ほととぎすしのぶ卯月も過ぎにしをなほ声惜しむ五月雨の空

 

ホトトギスが忍び鳴く卯月(旧暦4月)をすぎたのに、梅雨空になってもまだ声を出し惜しみしている、といった意味か。

ここでも、平安時代においては旧暦4月に鳴くホトトギスの声は「忍音」であるといっている。

 

それにしても、なぜ平安時代ホトトギスが鳴くのは5月とされ、4月に鳴いていた万葉の時代より1カ月もずれてしまったのだろうか?

その理由は、中国からの伝承の影響ではないかと思う。

平安時代ホトトギスは「死出の田長」とも呼ばれた。

これはどんな意味かというと、古代中国では、蜀(しょく)の王・杜宇(とう)が死んだのちホトトギスとなったとの伝説があり、ホトトギスが鳴くとき、蜀の人々はこれは杜宇の魂が鳴いて農業生産に励めといっているのだというので、農事にかかったといわれる。

その故事が平安のころに日本にも伝わり、旧暦の田植え月である5月にホトトギスは鳴く、いや、鳴いてもらわなくちゃ困る、となったのではないだろうか。

旧暦5月は皐月(さつき)と呼ばれるが、「さつき」の「さ」は農耕を意味する古い言葉で、「早苗月」というのがもともとの言葉といわれる。苗代から早苗を田んぼに移しかえる田植えの時期というわけで、新暦に当てはめれば5月下旬から7月上旬ごろのちょうど梅雨のころとなる。

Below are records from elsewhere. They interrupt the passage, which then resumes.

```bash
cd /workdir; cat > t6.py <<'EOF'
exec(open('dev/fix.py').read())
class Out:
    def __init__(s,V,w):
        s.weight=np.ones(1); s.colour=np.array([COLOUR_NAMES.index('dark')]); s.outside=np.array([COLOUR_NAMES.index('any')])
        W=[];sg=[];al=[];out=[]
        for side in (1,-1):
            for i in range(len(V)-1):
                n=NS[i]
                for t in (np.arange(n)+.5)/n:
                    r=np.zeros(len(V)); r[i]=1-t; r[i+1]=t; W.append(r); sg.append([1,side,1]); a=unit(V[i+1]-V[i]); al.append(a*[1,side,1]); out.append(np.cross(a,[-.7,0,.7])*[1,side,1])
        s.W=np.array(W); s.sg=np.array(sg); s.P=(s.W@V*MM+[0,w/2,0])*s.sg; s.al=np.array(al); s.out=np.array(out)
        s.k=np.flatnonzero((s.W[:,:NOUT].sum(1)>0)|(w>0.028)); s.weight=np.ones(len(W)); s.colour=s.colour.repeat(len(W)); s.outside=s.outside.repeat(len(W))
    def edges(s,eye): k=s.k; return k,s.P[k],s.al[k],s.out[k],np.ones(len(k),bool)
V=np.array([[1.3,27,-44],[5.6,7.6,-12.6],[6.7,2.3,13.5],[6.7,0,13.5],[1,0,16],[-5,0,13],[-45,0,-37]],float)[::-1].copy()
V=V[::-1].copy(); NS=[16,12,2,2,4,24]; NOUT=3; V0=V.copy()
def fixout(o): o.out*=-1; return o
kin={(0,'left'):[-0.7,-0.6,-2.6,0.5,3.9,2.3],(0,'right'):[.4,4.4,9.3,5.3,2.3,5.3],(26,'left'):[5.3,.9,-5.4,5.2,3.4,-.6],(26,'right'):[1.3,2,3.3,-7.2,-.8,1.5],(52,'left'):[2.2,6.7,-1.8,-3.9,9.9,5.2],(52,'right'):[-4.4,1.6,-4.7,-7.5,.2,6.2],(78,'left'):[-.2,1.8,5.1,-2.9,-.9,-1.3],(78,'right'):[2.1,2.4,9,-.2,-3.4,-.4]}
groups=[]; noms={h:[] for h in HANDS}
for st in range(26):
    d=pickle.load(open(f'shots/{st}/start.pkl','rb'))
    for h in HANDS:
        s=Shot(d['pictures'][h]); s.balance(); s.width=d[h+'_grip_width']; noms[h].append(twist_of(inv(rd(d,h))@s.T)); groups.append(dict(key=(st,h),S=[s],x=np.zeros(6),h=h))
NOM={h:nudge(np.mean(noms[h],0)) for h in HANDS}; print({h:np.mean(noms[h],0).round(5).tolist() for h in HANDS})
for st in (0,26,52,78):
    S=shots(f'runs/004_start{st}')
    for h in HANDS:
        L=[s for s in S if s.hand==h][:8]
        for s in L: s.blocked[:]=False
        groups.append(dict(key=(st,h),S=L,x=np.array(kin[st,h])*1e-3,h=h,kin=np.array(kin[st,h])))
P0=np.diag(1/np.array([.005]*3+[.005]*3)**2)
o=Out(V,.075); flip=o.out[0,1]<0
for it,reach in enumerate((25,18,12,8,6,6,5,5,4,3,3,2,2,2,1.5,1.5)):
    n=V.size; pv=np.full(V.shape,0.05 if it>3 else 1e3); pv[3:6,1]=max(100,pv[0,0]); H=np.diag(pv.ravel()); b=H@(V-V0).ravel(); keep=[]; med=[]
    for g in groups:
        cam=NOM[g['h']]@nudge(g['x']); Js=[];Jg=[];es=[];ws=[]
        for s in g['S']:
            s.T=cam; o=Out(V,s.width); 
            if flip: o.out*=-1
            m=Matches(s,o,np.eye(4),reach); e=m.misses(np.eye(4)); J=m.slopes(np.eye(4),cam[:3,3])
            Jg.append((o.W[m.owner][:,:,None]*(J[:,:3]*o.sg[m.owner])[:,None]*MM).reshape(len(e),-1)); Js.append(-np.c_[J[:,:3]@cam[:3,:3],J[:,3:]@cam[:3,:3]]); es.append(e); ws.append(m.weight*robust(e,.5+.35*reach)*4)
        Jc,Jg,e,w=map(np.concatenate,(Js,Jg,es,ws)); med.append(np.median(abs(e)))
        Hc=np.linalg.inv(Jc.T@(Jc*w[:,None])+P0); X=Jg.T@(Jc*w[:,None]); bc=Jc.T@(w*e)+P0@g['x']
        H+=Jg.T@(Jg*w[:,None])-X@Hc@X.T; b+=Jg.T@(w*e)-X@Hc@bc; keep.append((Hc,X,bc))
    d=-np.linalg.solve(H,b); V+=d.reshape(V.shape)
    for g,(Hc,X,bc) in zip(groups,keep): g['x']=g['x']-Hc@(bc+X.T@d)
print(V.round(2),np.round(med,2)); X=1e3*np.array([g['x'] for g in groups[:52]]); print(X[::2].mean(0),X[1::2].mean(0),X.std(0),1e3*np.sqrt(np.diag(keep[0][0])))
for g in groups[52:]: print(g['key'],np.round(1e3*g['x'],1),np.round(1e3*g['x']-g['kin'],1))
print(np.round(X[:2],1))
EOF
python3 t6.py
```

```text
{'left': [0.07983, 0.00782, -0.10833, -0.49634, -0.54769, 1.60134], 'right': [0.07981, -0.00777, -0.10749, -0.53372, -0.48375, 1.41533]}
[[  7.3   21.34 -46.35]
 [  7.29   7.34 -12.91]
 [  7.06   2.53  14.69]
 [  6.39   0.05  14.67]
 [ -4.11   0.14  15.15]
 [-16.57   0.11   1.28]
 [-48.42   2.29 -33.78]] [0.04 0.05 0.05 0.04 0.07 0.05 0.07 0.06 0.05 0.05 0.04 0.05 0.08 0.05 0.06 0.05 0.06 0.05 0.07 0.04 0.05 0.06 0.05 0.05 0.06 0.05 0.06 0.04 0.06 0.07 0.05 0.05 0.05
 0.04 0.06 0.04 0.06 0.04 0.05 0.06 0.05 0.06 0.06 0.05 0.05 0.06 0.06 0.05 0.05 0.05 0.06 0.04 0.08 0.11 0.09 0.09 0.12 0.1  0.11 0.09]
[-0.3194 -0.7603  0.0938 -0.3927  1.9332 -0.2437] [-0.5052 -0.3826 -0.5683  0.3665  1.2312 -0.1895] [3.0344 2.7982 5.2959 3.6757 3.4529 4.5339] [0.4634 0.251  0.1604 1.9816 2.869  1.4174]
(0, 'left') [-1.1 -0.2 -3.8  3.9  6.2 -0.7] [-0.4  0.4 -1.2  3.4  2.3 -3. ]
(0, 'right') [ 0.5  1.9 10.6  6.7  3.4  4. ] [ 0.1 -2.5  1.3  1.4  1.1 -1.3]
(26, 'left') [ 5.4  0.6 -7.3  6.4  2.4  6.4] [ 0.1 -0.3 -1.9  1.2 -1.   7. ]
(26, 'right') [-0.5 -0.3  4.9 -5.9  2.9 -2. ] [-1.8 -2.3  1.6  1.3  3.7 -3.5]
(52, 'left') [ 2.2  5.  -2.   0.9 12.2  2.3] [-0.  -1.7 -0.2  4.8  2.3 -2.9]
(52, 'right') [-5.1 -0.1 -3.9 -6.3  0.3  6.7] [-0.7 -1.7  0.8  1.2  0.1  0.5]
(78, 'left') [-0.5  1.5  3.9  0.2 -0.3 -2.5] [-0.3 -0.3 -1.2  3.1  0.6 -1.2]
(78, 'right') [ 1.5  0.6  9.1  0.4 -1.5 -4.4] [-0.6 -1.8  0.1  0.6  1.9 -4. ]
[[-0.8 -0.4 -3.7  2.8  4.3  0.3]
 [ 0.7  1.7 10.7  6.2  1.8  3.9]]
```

旧暦5月は今の言葉の中にも生きていて、梅雨の長雨は「五月雨(さみだれ)」だし、「五月(さつき)晴れ」は梅雨の晴れ間をいう。

 

「夏は来ぬ」で歌われる卯の花は、旧暦4月の卯月に咲くので卯の花。作詞した佐々木信綱は、その意味をちゃんと知っていて、ホトトギスの声を「忍音」としたのかもしれない。